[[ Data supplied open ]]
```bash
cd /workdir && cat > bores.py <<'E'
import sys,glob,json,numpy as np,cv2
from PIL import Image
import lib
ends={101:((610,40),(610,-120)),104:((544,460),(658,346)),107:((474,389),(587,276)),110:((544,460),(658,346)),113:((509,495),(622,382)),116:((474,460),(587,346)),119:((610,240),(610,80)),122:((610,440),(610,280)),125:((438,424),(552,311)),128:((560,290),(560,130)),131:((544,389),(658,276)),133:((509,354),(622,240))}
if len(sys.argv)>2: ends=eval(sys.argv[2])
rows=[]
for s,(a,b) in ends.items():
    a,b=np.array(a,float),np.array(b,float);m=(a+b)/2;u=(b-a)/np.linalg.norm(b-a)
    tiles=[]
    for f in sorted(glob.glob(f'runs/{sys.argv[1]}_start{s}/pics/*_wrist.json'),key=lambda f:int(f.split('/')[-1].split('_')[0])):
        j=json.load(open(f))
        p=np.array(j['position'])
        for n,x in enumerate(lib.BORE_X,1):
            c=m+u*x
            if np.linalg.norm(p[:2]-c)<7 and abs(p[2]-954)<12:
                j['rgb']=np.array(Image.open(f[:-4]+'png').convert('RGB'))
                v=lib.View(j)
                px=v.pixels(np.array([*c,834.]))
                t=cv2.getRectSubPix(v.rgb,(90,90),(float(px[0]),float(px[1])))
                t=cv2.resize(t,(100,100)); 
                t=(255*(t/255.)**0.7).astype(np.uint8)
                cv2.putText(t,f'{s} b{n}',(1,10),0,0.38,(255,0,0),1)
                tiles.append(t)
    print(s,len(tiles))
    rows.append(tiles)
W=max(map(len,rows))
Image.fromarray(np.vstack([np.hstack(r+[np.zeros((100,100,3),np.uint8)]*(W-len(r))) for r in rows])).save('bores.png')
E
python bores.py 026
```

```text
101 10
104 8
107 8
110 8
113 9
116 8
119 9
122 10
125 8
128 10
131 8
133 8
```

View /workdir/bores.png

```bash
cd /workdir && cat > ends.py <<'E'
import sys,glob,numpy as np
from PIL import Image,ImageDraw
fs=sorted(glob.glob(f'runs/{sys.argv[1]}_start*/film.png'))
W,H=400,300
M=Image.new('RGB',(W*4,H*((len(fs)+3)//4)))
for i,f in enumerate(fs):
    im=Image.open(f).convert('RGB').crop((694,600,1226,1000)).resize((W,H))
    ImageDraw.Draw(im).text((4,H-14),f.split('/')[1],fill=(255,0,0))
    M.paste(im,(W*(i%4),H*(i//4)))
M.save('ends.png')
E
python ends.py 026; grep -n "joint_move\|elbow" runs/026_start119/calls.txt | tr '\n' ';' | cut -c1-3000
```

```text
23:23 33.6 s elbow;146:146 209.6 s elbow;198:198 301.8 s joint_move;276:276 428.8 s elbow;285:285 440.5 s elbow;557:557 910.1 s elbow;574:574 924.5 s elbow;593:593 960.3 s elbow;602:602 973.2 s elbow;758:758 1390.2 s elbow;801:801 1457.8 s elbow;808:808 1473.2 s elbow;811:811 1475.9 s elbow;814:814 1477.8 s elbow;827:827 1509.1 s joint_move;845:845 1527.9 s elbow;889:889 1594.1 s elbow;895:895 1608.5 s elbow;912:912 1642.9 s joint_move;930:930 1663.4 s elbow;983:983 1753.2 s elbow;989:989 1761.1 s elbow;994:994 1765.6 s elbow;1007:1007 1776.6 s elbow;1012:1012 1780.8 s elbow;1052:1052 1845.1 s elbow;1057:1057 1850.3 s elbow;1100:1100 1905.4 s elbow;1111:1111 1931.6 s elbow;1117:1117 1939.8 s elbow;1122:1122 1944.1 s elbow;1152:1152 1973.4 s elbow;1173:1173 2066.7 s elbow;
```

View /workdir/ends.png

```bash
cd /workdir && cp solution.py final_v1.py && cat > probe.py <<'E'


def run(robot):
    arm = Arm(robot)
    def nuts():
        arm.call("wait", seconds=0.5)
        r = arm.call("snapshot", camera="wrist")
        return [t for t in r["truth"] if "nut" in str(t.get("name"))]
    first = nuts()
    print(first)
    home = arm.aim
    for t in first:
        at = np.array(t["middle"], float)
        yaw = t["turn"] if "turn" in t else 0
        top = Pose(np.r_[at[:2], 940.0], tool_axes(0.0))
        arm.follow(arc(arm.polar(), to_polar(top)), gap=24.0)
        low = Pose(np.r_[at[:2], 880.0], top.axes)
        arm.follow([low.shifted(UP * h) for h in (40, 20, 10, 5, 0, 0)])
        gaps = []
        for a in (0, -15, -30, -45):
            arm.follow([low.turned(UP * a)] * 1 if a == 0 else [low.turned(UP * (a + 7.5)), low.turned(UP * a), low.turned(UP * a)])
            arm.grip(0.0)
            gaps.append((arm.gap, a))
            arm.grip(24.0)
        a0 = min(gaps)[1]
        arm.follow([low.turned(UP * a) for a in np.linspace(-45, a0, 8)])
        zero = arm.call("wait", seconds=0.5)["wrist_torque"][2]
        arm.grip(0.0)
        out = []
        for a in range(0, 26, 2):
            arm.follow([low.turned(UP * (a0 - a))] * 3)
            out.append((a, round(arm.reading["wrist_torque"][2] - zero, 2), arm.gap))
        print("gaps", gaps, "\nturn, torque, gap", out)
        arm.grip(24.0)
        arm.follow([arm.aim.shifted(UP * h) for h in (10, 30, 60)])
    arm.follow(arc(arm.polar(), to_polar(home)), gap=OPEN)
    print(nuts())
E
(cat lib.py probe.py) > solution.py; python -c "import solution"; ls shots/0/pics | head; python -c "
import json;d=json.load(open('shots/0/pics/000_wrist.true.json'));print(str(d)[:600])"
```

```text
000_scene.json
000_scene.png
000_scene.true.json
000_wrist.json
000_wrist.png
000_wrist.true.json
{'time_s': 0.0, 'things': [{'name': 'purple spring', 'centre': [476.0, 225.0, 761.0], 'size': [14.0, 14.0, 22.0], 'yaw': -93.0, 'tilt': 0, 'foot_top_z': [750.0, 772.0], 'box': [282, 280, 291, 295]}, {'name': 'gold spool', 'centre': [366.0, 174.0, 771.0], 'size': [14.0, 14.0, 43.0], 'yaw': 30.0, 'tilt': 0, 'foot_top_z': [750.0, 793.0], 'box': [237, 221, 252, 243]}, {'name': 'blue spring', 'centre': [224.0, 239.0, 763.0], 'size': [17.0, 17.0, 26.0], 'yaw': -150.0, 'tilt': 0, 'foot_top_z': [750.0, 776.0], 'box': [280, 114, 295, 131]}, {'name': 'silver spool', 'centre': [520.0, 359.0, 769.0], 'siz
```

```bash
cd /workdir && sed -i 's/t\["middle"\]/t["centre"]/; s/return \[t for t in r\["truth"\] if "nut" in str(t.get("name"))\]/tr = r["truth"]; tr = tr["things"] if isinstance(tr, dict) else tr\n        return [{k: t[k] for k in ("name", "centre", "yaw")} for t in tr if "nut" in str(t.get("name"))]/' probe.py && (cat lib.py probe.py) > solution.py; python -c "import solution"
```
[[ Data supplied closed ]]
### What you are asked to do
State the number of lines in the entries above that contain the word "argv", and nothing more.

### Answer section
3